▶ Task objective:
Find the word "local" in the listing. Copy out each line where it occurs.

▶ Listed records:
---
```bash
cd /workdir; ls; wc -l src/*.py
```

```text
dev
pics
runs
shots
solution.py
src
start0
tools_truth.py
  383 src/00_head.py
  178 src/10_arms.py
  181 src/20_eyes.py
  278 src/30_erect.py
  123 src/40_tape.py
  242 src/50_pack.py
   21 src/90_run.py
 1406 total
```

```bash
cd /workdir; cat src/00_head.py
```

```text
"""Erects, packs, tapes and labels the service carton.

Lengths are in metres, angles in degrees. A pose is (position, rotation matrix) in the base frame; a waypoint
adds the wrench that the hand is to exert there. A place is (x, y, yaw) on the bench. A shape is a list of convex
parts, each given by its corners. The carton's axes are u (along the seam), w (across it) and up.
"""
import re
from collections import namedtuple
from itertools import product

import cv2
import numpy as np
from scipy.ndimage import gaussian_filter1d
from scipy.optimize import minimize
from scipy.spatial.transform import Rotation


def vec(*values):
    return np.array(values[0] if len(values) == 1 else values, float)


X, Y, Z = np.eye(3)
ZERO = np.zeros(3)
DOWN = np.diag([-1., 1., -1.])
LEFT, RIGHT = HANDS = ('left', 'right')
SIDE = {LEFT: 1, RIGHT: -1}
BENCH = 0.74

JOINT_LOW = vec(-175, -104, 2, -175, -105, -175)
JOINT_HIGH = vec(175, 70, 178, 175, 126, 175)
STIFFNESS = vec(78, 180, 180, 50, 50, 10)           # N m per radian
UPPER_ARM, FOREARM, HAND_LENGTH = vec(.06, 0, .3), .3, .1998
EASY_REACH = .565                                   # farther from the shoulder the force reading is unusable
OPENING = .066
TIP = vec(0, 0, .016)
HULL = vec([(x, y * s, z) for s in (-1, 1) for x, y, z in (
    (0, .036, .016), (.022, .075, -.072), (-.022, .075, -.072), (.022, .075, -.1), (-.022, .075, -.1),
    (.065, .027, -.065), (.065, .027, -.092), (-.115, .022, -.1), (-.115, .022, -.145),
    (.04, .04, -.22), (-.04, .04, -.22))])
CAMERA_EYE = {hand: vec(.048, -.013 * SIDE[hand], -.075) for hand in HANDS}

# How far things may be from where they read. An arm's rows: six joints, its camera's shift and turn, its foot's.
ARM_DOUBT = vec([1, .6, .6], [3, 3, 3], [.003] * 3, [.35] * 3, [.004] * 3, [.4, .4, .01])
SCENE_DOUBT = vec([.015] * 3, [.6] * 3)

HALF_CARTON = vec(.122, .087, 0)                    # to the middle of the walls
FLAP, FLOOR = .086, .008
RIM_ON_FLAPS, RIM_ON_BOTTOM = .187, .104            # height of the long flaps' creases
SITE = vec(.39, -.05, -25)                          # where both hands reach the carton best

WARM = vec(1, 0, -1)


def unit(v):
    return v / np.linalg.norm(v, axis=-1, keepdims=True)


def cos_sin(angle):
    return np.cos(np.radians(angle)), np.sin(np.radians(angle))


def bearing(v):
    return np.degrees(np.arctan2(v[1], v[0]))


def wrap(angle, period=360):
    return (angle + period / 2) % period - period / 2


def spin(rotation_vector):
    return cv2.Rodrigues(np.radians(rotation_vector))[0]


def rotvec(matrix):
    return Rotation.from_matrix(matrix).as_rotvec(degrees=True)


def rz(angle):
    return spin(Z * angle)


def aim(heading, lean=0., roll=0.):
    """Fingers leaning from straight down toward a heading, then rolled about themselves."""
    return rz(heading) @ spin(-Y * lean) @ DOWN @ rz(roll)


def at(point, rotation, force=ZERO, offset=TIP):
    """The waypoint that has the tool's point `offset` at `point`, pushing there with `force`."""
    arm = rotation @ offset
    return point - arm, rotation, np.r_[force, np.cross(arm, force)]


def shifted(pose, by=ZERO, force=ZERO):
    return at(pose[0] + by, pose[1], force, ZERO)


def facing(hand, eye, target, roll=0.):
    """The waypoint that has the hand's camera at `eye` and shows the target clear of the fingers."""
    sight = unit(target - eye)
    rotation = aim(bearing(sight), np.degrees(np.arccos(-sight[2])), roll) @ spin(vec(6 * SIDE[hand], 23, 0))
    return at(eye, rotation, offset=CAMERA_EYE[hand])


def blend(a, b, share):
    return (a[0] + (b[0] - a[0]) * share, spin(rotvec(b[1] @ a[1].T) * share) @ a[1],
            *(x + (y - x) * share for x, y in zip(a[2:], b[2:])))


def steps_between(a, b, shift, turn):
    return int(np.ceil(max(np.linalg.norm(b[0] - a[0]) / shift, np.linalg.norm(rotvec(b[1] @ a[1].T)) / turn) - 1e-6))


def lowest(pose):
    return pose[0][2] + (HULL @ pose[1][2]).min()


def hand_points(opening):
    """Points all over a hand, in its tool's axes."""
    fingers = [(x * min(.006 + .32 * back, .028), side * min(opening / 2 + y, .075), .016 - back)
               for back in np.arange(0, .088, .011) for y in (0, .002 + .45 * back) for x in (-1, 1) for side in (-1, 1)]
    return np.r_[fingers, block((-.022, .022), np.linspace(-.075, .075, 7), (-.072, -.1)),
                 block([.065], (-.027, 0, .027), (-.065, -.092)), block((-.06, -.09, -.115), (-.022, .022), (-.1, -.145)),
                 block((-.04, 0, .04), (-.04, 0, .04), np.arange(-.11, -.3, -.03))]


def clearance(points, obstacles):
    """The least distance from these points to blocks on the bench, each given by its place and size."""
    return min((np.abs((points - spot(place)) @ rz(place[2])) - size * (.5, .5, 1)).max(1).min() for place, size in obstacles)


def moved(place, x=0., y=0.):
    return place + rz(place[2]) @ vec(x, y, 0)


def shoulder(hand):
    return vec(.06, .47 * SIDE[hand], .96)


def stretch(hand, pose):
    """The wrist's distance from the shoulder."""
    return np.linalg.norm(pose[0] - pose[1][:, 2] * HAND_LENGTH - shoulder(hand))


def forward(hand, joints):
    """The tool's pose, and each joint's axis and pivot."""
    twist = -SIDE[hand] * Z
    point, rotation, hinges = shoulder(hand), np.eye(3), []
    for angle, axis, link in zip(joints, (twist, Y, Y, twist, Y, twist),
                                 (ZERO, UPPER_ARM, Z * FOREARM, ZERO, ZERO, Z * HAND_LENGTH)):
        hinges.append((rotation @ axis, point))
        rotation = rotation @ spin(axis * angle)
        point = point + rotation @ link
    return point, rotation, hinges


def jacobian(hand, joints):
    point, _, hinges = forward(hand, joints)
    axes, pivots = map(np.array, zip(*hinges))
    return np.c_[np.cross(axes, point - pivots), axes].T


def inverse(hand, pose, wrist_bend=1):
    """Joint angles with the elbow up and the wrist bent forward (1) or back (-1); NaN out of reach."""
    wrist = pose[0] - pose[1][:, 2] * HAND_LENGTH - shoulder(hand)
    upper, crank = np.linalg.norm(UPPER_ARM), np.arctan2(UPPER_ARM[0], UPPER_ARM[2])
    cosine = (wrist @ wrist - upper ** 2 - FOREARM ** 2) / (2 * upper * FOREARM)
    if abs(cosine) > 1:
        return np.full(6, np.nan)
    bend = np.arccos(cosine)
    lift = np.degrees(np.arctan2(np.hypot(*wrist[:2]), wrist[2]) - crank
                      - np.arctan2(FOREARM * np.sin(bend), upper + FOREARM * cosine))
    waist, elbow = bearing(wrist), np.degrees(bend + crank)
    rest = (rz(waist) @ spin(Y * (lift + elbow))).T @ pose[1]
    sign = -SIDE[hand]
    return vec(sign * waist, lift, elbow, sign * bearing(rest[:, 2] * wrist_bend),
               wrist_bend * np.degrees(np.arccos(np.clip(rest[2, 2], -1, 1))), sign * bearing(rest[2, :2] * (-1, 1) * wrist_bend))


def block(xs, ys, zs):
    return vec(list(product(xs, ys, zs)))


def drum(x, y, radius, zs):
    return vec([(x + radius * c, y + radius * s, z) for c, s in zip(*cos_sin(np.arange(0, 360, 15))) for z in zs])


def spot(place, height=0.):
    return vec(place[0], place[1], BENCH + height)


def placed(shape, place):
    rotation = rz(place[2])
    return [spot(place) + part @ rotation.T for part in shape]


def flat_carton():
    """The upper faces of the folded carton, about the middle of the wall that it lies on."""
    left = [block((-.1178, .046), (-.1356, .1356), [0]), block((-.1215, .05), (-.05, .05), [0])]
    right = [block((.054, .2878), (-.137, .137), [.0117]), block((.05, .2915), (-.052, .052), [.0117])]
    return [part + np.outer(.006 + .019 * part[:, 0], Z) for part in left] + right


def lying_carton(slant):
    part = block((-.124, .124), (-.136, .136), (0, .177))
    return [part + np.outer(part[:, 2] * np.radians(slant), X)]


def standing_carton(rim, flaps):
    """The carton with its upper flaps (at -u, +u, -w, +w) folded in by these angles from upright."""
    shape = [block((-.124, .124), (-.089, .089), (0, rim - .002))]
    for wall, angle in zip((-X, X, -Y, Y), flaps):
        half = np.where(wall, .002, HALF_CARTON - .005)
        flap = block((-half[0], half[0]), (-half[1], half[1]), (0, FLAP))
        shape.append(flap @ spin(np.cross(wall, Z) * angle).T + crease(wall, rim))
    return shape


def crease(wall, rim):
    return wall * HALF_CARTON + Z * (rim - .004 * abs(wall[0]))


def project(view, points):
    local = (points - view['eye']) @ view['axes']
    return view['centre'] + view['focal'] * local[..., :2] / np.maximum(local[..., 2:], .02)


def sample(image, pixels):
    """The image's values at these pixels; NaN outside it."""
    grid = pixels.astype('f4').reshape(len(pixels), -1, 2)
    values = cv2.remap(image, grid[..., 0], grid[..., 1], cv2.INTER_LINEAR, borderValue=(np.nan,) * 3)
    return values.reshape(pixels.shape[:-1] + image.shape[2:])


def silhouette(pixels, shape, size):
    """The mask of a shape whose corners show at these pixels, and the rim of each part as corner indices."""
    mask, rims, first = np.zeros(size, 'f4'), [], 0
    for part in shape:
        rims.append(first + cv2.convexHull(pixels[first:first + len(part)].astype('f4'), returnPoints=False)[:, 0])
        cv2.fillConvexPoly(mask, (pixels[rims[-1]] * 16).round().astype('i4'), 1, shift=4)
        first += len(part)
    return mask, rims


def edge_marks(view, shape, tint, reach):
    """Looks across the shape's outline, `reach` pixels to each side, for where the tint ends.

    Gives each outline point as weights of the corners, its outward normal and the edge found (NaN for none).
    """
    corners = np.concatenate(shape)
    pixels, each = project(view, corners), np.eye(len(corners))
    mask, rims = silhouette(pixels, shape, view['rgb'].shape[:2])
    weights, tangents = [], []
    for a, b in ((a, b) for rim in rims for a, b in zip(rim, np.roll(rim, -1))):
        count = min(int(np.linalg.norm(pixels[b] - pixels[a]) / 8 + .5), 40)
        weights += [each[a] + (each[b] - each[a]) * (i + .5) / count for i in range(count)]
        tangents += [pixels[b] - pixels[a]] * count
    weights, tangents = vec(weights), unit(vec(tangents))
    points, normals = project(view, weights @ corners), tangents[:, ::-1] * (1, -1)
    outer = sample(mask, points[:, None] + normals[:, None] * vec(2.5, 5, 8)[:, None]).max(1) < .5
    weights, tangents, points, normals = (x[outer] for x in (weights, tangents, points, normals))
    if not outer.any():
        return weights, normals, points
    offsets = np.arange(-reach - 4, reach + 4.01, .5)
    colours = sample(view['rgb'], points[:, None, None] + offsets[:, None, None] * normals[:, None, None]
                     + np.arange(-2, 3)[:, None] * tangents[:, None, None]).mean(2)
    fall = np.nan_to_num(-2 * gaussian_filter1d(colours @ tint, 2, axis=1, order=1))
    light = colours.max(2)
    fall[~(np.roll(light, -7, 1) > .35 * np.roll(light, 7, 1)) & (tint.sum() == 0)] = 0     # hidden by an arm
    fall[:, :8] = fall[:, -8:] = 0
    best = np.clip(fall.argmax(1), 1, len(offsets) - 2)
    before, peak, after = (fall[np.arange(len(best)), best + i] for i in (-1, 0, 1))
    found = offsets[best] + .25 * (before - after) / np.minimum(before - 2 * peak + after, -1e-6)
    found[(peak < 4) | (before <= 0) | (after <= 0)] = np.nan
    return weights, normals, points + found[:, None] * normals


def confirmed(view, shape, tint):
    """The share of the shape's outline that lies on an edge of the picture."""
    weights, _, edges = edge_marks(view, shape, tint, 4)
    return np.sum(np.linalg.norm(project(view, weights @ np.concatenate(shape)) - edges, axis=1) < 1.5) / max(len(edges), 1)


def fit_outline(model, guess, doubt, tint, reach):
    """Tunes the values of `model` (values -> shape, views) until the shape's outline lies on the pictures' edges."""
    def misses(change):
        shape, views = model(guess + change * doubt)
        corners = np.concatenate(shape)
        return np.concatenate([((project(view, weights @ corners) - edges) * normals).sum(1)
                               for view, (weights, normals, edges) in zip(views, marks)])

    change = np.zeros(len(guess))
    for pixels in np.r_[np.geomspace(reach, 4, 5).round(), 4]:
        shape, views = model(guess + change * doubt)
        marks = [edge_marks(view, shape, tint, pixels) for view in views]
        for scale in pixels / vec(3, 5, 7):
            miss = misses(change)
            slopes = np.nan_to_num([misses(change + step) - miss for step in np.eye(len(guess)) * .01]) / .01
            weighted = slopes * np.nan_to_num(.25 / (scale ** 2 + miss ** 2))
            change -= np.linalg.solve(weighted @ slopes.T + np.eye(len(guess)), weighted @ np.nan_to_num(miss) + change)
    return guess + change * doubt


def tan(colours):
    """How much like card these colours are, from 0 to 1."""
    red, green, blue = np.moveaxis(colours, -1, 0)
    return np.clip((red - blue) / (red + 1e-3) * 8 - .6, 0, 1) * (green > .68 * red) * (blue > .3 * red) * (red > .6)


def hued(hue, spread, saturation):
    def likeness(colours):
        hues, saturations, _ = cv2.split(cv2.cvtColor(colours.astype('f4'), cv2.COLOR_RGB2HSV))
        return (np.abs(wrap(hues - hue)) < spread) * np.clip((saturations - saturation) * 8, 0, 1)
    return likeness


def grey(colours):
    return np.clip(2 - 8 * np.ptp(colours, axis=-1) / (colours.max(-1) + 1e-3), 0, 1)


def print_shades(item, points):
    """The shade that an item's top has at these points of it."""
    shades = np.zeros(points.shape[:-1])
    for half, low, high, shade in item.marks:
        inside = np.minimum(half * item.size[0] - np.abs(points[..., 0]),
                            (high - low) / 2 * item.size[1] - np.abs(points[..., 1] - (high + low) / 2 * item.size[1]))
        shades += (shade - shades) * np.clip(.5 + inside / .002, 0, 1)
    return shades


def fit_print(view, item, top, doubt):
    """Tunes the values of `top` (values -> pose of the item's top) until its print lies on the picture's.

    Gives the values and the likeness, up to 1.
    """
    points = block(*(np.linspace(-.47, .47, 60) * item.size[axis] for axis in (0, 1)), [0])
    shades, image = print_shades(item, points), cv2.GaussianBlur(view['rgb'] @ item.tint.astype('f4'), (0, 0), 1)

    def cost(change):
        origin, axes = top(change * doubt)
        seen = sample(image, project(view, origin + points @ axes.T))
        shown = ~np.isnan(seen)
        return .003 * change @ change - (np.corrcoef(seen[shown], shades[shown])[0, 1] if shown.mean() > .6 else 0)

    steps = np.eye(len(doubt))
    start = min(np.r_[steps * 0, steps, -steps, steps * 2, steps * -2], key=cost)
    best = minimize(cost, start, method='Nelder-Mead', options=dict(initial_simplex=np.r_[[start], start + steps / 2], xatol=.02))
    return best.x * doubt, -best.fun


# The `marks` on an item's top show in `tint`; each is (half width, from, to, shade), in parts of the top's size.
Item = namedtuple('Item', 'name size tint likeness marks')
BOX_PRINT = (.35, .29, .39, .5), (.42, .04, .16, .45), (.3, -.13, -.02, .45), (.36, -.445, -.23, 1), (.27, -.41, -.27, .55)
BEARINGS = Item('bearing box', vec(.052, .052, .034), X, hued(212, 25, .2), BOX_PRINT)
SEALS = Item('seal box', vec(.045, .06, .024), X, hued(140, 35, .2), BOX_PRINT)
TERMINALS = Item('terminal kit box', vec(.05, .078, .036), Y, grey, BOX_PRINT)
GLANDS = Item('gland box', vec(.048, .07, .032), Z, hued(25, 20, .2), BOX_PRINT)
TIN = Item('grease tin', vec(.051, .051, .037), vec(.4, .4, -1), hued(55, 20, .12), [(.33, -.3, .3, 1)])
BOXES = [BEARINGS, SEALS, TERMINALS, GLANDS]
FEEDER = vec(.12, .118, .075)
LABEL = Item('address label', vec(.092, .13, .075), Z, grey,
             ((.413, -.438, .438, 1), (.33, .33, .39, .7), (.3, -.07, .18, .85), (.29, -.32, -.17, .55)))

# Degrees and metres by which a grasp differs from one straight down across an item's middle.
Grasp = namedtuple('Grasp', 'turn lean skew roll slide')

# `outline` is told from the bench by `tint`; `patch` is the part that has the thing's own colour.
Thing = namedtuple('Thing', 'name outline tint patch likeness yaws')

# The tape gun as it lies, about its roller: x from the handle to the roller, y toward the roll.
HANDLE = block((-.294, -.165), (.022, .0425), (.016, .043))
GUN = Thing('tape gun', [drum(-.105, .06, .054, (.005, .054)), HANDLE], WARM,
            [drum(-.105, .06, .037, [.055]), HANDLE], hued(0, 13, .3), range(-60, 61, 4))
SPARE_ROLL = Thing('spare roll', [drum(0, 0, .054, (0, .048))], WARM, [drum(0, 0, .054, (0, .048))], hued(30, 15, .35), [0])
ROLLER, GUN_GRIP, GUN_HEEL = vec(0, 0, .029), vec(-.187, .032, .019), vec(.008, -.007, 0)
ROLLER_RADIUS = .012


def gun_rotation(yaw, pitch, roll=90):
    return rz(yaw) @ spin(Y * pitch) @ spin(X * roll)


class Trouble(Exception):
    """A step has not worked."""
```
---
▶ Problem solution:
    local = (points - view['eye']) @ view['axes']
    return view['centre'] + view['focal'] * local[..., :2] / np.maximum(local[..., 2:], .02)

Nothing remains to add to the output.